En sentido diferente, podremos contribuir verdaderamente a los cambios y a la construcción de alternativas nuevas reivindicando, precisamente, a la política, pero haciéndolo de manera radicalmente diferente a como hemos actuado hasta ahora.
El movimiento progresista mundial debiera enfocar sus esfuerzos hacia:
-Desenajenar a los partidos de quienes los han convertido en propiedad privada (sean patriarcas, caudillos, dirigentes, corrientes, gobernantes y representantes).
-Recuperar la razón de ser de los partidos progresistas, es decir: participar dentro, la contienda política como instrumentos para la transformación de la sociedad.
-Contribuir a la conformación de gobiernos representativos de las sociedades que son cada vez más diversas, plurales; gobiernos que enarbolen cambios sustantivos en el modelo económico y en el régimen de representación; gobiernos capaces de materializar, en soluciones tangibles, posibles, sensatas, los afanes de paz, seguridad, progreso y bienestar que reclaman los ciudadanos.

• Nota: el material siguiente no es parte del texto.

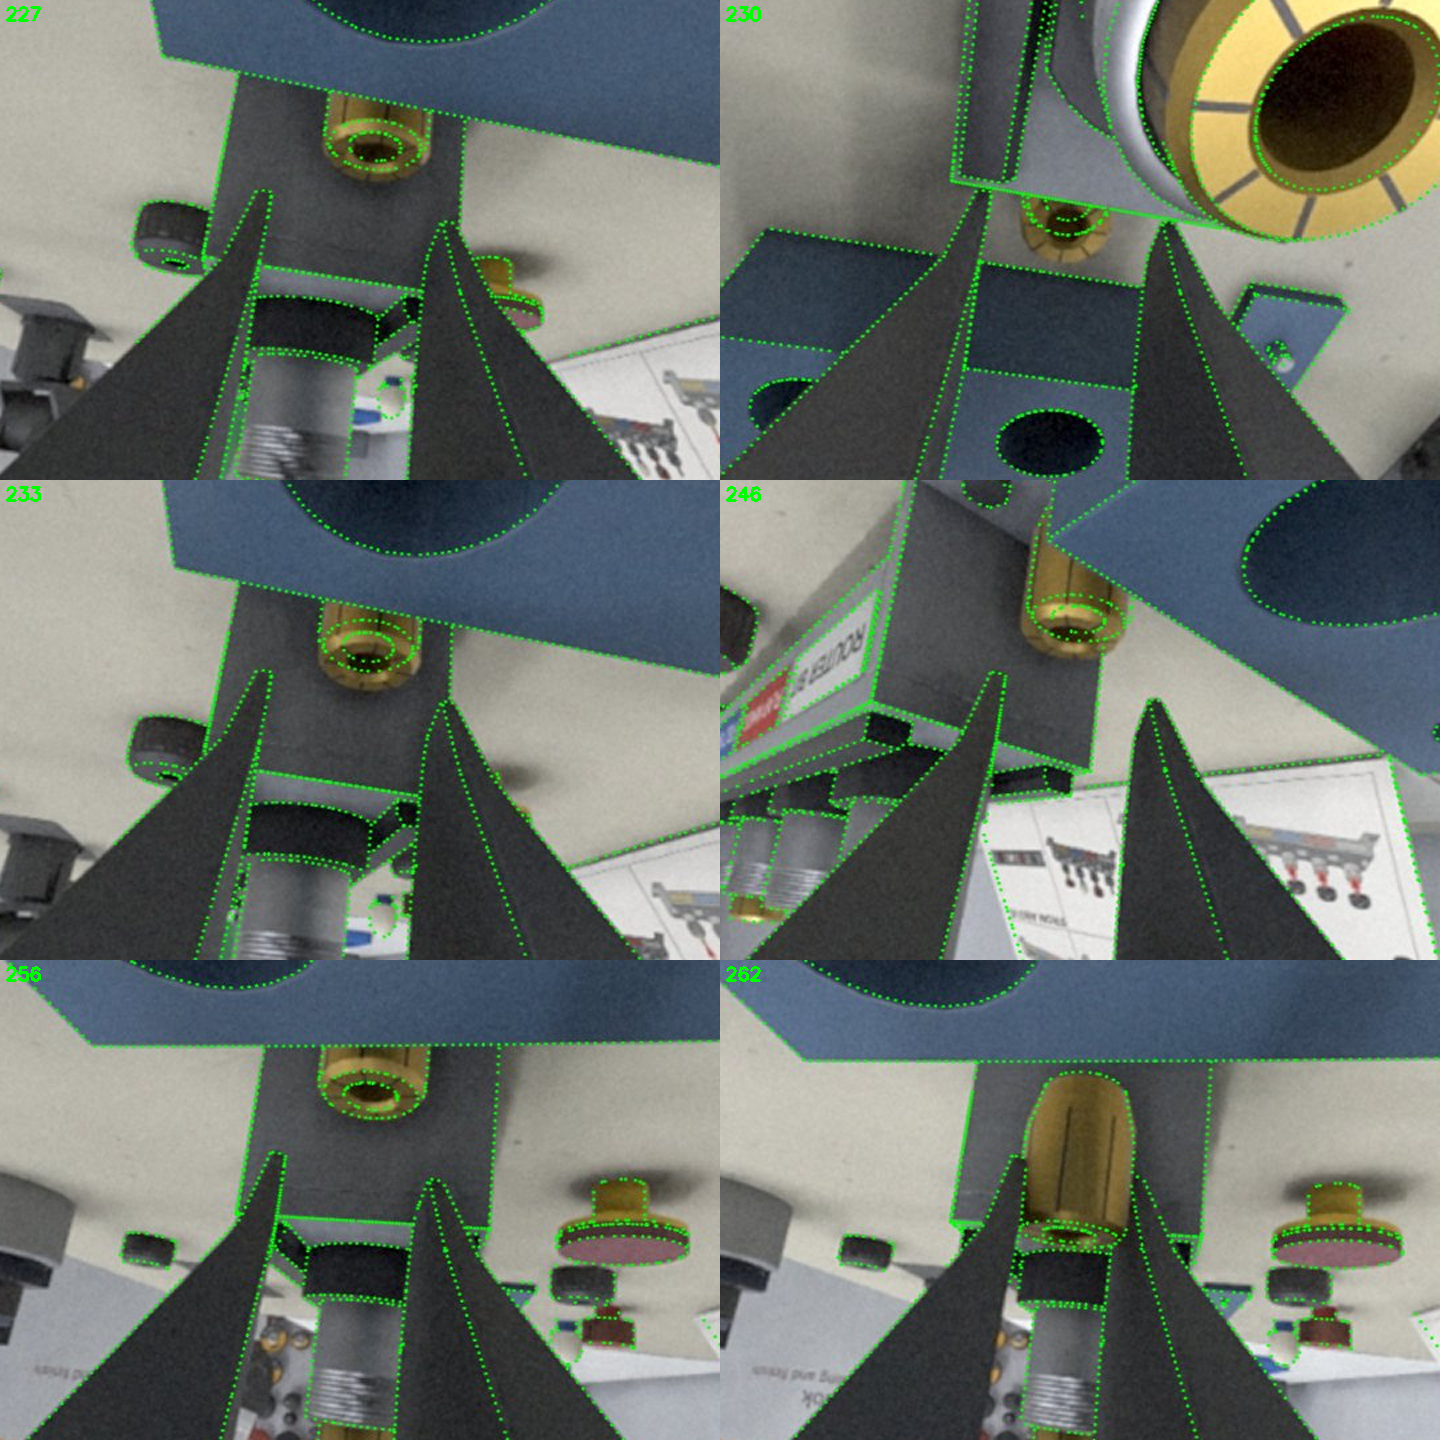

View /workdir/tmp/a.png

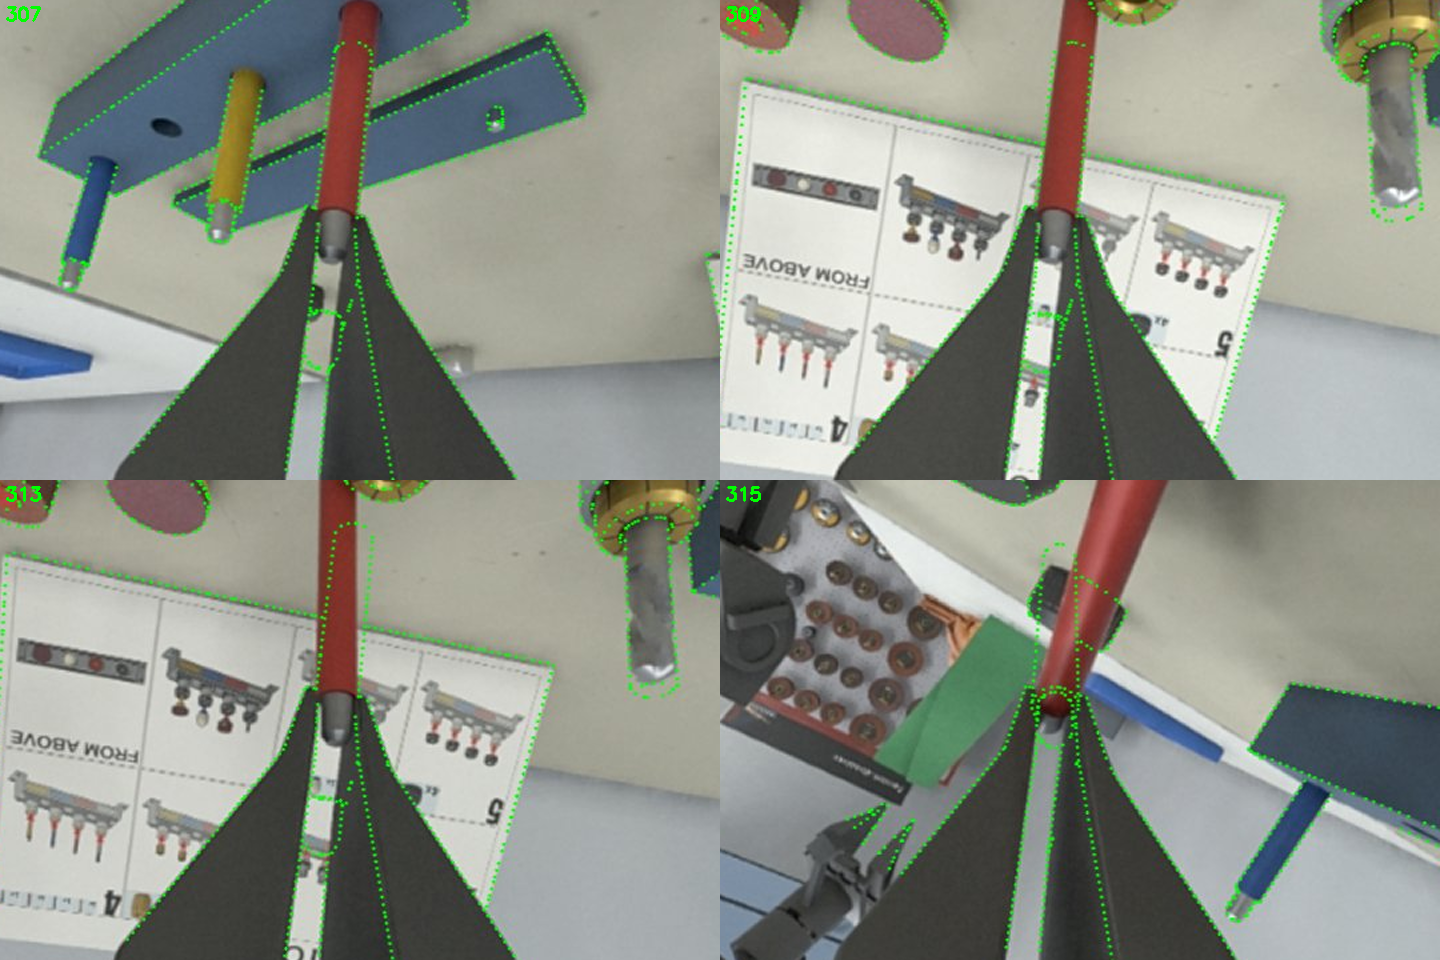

Un cambio democrático en México y en otros países requiere de una coalición de gobierno progresista y libertario, que se presente como alternativa a cualquier extremismo ideológico, sea de derecha o de izquierda; a populismos irresponsables o a intentos por restablecer ridículas teocracias.
Hay que contribuir a la construcción de una coalición de gobierno amplia y plural que impida los abusos de la autoridad y, sobre todo, establezca nuevas condiciones económicas para la superación de la pobreza que padece la gran mayoría de la población.
Hay que impulsar, como la parte sustantiva de nuestra estrategia, la construcción de una coalición que sea capaz de funcionar en la democracia; que pueda ejercer los poderes constitucionales sin violencia; que pueda confrontar a sus rivales políticos con firmeza, pero, sobre todo, que pueda aportar soluciones y dar respuesta a los problemas de la gente.